Alexander Hamilton, Federalist, no. 75, 503--9

26 Mar. 1788

The president is to have power "by and with the advice and consent of the senate, to make treaties, provided two-thirds of the senators present concur." Though this provision has been assailed on different grounds, with no small degree of vehemence, I scruple not to declare my firm persuasion, that it is one of the best digested and most unexceptionable parts of the plan. One ground of objection is, the trite topic of the intermixture of powers; some contending that the president ought alone to possess the power of making treaties; and others, that it ought to have been exclusively deposited in the senate. Another source of objection is derived from the small number of persons by whom a treaty may be made: Of those who espouse this objection, a part are of opinion that the house of representatives ought to have been associated in the business, while another part seem to think that nothing more was necessary than to have substituted two-thirds of all the members of the senate to two-thirds of the members present. As I flatter myself the observations made in a preceding number, upon this part of the plan, must have sufficed to place it to a discerning eye in a very favourable light, I shall here content myself with offering only some supplementary remarks, principally with a view to the objections which have been just stated.

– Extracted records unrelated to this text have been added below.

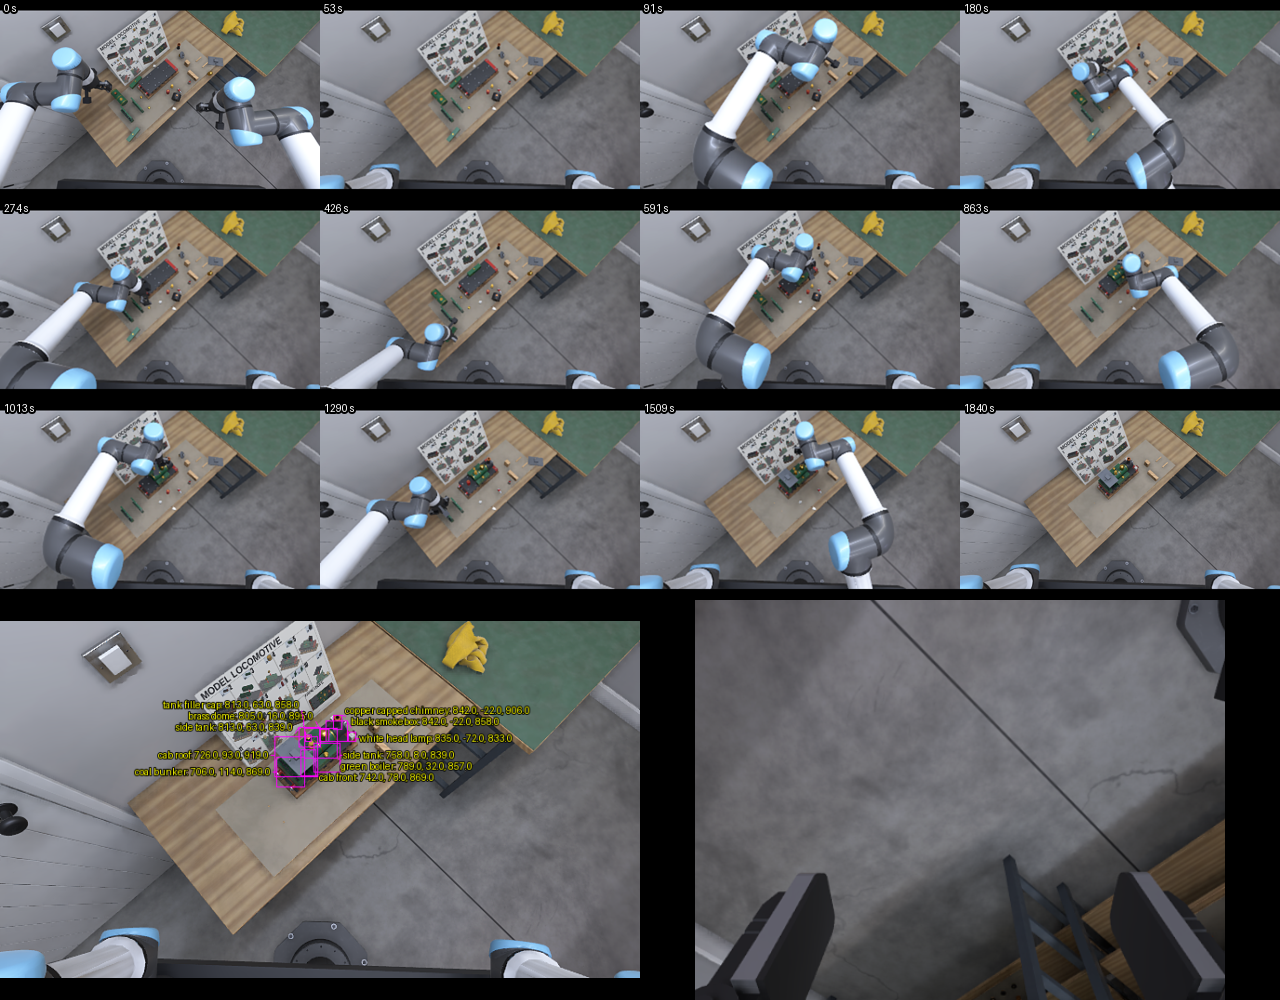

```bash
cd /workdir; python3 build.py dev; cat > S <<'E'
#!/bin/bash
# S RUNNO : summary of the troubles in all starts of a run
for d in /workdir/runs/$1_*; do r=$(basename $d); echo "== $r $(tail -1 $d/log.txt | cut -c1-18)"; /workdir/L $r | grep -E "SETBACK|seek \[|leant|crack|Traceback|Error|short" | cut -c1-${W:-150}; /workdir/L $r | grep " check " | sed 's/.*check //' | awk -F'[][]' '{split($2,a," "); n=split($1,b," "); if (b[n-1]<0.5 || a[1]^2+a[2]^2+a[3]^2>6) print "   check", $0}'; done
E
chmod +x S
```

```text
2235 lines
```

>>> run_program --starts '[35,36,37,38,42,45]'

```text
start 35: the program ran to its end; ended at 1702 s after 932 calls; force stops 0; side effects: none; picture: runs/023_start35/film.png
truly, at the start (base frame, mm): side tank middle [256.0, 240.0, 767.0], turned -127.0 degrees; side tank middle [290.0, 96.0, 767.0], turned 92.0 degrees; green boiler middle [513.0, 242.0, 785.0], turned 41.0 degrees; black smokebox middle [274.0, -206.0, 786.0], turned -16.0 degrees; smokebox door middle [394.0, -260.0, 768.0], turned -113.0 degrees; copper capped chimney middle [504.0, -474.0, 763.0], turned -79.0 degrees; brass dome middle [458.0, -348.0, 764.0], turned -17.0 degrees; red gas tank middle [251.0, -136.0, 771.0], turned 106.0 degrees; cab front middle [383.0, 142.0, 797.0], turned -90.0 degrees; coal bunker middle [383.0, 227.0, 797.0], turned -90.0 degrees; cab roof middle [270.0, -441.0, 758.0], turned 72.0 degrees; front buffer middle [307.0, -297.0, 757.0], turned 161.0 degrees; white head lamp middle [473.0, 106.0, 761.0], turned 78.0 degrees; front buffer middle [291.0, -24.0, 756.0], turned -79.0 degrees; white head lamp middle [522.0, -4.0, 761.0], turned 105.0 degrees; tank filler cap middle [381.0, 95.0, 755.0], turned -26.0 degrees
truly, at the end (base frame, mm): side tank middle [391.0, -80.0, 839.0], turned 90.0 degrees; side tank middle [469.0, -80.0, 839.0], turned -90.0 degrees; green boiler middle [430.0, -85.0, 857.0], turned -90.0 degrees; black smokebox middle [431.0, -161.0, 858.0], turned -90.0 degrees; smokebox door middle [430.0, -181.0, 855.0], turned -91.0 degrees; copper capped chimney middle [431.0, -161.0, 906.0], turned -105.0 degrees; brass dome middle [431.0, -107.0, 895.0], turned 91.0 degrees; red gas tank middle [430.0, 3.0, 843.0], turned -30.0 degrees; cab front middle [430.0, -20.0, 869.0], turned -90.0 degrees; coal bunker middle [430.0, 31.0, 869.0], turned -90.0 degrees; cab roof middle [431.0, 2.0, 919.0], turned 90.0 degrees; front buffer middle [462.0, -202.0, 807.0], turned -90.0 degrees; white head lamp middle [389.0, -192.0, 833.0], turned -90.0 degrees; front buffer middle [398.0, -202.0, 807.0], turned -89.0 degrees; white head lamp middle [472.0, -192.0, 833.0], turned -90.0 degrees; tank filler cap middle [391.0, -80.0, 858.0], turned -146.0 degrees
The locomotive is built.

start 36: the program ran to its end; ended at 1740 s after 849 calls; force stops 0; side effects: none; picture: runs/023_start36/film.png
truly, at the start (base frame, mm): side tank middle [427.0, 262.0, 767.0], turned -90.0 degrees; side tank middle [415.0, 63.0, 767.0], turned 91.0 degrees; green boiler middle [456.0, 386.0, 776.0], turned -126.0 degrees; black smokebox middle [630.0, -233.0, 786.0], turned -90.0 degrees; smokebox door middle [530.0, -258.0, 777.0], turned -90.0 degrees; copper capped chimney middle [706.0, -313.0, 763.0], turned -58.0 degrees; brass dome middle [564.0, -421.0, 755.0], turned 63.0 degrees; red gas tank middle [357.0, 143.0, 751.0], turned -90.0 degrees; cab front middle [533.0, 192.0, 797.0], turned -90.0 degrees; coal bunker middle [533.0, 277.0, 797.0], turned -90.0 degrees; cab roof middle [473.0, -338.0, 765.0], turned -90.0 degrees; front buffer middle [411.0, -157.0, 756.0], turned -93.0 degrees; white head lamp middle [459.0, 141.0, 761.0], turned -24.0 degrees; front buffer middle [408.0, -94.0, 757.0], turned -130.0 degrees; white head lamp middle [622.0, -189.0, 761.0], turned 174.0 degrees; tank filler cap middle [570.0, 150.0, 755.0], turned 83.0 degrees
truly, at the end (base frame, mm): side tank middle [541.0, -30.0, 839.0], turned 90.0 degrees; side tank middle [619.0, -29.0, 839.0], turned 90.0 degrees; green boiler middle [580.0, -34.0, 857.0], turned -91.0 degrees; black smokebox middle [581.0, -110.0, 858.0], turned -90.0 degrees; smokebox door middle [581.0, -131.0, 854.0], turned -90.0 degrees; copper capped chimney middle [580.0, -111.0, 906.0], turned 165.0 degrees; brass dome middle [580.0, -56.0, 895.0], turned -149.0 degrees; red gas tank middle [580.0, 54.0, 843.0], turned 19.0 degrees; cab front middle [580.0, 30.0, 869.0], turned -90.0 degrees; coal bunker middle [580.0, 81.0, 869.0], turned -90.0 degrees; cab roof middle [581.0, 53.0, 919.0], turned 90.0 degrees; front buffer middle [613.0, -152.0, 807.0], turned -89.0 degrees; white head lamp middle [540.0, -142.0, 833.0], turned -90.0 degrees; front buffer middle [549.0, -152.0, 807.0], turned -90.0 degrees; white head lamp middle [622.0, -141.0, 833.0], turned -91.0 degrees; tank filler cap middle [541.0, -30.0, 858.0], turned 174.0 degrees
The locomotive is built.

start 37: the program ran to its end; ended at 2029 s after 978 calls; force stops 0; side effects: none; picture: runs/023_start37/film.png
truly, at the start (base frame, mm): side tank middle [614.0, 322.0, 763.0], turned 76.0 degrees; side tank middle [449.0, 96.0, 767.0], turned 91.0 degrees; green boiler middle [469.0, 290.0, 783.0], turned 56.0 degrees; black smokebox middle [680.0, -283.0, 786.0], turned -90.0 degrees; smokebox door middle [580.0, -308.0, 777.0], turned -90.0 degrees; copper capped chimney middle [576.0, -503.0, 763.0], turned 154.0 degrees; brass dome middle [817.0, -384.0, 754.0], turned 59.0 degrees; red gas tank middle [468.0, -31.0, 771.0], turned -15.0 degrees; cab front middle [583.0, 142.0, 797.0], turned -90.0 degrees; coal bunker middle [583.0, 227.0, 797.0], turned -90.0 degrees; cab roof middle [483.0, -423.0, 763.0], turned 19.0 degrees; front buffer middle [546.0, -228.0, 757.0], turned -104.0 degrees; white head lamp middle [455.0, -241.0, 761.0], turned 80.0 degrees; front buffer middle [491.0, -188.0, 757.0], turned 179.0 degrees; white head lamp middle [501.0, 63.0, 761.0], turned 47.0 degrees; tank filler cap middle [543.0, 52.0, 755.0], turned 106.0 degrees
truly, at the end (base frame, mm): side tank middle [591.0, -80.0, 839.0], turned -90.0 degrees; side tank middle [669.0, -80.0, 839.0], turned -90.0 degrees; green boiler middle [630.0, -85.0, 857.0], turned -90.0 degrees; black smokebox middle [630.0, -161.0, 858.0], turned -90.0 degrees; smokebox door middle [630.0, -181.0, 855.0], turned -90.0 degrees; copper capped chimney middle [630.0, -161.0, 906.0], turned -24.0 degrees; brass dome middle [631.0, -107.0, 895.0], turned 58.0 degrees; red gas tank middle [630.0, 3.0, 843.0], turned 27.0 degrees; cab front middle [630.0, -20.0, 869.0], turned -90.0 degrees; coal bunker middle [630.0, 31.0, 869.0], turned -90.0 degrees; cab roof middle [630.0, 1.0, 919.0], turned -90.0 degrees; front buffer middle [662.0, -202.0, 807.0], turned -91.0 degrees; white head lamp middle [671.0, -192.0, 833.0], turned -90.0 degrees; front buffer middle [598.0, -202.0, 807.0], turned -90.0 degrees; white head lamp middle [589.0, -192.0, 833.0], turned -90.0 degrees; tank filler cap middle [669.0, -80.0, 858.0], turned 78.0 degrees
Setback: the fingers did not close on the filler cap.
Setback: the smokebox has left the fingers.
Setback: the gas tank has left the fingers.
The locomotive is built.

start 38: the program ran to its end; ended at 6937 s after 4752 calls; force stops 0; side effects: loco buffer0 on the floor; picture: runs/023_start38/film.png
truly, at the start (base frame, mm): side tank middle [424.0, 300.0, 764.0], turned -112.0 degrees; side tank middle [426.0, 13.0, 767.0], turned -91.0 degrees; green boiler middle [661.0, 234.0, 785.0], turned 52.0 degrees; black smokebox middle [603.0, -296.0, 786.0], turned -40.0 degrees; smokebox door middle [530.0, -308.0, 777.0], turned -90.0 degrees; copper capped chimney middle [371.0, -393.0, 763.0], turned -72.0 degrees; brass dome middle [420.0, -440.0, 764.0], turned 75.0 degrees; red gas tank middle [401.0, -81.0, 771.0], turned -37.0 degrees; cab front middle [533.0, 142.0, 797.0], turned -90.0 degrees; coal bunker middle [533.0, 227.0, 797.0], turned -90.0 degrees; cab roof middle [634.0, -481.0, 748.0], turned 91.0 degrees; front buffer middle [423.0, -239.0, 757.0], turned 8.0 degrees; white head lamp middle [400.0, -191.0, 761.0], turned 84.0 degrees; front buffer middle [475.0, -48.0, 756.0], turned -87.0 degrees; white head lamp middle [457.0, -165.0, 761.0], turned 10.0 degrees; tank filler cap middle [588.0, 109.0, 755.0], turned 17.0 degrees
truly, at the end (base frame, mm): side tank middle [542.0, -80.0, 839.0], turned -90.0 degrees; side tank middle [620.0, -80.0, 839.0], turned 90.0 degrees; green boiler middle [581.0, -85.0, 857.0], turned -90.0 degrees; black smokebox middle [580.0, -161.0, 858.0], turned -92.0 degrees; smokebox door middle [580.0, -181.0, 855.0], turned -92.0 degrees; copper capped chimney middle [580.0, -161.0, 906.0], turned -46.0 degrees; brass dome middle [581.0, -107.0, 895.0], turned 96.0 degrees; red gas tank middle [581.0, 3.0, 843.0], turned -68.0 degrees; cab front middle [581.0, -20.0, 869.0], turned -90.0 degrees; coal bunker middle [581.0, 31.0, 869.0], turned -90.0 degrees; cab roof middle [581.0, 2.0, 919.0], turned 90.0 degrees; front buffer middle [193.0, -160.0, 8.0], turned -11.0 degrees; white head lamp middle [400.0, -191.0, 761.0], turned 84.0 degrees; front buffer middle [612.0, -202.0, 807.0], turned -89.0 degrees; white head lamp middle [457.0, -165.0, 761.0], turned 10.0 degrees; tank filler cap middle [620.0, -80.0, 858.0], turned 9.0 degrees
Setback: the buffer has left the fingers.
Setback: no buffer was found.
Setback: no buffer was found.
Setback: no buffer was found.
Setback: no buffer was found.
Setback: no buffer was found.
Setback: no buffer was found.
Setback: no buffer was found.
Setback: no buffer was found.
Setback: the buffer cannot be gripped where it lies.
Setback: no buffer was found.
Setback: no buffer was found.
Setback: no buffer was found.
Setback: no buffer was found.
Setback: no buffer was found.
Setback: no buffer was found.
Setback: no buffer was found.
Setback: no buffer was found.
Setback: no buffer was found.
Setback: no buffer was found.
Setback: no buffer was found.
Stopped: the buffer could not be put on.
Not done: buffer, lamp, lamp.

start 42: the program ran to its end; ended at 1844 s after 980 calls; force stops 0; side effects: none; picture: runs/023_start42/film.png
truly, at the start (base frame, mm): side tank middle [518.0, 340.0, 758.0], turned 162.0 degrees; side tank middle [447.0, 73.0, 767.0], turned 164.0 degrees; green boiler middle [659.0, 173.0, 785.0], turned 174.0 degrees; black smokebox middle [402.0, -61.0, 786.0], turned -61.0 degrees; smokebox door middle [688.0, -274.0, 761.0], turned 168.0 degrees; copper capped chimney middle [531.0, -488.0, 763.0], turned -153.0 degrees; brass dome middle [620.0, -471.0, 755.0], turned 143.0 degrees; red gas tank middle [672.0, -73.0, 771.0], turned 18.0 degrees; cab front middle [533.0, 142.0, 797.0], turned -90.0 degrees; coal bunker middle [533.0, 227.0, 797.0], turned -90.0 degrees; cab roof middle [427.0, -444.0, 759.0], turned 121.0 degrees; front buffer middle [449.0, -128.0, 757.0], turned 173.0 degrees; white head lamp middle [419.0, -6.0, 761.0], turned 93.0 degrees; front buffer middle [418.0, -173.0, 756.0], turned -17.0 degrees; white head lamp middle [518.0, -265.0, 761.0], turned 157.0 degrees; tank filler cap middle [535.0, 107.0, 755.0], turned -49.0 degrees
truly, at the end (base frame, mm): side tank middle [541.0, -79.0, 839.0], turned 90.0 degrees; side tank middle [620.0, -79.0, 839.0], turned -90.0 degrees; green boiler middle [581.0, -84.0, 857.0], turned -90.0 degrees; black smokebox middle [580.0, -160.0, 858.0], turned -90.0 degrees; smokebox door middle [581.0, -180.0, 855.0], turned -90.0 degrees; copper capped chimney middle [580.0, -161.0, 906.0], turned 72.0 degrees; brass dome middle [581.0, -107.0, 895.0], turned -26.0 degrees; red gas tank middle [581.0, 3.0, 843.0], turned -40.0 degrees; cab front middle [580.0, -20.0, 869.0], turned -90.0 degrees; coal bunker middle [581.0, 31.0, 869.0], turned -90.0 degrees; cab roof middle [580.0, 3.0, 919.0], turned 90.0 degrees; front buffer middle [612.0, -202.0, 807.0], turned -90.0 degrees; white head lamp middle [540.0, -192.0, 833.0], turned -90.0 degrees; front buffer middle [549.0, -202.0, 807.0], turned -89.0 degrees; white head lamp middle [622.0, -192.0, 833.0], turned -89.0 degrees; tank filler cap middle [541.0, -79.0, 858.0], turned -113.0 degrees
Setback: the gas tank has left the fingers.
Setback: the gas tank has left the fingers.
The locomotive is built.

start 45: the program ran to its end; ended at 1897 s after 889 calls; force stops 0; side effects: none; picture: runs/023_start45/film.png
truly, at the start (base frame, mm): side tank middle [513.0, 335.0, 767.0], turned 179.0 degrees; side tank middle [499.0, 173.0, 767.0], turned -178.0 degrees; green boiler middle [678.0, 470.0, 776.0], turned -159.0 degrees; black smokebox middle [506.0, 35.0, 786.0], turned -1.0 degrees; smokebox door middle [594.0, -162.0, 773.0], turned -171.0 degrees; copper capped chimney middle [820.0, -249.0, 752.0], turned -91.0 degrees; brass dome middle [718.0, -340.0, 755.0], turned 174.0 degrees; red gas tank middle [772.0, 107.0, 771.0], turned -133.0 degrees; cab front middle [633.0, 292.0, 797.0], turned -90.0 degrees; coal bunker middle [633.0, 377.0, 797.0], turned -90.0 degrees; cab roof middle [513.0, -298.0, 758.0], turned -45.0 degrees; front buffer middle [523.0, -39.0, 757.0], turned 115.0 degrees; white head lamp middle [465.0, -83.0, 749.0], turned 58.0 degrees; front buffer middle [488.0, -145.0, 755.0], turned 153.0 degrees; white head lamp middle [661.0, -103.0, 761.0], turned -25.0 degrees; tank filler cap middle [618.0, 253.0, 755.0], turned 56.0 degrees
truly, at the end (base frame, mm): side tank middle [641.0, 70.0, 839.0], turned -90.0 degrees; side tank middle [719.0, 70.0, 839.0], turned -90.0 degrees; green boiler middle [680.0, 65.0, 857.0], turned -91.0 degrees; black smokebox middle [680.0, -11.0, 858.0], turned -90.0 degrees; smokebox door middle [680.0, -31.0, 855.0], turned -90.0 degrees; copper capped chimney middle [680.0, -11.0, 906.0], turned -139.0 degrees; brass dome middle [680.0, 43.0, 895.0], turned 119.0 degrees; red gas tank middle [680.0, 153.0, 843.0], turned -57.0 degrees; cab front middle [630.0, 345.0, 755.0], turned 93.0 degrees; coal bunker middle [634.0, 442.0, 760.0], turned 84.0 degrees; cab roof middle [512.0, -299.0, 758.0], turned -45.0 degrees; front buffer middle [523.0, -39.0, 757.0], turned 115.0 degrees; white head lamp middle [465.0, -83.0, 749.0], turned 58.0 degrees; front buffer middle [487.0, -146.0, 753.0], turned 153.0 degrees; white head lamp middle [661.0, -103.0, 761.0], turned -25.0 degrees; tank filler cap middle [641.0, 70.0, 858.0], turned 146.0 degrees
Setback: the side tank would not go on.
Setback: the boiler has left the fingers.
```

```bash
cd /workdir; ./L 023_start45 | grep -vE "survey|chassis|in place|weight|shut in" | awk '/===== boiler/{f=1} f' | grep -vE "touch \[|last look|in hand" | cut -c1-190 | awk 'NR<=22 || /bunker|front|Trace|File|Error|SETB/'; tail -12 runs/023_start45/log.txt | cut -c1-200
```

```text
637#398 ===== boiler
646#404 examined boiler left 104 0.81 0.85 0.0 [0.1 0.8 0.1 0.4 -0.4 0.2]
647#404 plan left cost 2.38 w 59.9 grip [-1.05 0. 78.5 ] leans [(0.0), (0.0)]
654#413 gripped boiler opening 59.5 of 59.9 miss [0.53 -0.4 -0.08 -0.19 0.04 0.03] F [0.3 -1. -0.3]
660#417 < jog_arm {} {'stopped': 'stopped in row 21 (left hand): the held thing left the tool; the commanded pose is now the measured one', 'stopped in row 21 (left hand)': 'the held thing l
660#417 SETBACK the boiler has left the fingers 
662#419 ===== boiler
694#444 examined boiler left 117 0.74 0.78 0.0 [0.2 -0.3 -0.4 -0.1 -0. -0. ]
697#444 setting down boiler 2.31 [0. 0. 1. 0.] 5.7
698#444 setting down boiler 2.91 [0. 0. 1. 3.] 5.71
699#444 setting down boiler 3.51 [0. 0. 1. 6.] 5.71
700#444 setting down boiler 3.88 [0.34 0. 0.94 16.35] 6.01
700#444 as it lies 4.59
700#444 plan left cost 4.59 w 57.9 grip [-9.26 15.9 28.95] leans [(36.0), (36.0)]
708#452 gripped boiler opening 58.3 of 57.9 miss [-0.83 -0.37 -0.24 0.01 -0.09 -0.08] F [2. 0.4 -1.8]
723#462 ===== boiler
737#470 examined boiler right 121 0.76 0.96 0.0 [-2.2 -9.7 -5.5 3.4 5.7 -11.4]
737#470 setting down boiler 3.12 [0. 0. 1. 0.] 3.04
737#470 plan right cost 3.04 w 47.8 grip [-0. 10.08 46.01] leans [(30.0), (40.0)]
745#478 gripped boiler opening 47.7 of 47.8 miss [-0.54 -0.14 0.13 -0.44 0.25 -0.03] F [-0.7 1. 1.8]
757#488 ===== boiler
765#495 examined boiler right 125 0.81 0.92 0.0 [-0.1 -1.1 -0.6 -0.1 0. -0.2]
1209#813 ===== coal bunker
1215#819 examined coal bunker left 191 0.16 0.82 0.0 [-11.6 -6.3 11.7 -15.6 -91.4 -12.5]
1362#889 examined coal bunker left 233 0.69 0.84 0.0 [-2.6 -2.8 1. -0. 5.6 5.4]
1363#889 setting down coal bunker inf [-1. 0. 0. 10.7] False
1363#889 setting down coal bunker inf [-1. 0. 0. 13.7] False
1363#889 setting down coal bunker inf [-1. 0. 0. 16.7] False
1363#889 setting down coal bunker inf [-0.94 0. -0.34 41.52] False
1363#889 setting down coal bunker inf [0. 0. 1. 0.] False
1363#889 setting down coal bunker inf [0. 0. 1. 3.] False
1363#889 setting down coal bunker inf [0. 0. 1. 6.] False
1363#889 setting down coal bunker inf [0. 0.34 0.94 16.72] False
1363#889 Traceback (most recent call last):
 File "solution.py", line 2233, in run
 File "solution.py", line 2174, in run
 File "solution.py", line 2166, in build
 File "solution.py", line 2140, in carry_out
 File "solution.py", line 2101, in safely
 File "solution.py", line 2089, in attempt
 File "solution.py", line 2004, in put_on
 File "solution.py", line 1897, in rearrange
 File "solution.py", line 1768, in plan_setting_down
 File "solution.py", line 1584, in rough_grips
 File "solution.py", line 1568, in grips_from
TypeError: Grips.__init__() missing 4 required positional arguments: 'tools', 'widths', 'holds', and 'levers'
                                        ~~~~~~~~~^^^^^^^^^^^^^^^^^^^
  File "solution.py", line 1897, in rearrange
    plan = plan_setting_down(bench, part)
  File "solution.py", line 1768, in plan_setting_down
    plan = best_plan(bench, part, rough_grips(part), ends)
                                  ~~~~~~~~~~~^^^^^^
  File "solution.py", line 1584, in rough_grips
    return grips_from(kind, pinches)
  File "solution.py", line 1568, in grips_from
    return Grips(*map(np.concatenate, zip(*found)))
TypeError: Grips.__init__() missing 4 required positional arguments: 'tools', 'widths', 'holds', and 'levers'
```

With regard to the intermixture of powers, I shall rely upon the explanations already given, in other places of the true sense of the rule, upon which that objection is founded; and shall take it for granted, as an inference from them, that the union of the executive with the senate, in the article of treaties, is no infringement of that rule. I venture to add that the particular nature of the power of making treaties indicates a peculiar propriety in that union. Though several writers on the subject of government place that power in the class of executive authorities, yet this is evidently an arbitrary disposition: For if we attend carefully to its operation, it will be found to partake more of the legislative than of the executive character, though it does not seem strictly to fall within the definition of either of them. The essence of the legislative authority is to enact laws, or in other words to prescribe rules for the regulation of the society. While the execution of the laws and the employment of the common strength, either for this purpose or for the common defence, seem to comprise all the functions of the executive magistrate. The power of making treaties is plainly neither the one nor the other. It relates neither to the execution of the subsisting laws, nor to the enaction of new ones, and still less to an exertion of the common strength. Its objects are CONTRACTS with foreign nations, which have the force of law, but derive it from the obligations of good faith. They are not rules prescribed by the sovereign to the subject, but agreements between sovereign and sovereign. The power in question seems therefore to form a distinct department, and to belong properly neither to the legislative nor to the executive. The qualities elsewhere detailed, as indispensable in the management of foreign negotiations, point out the executive as the most fit agent in those transactions; while the vast importance of the trust, and the operation of treaties as laws, plead strongly for the participation of the whole or a part of the legislative body in the office of making them.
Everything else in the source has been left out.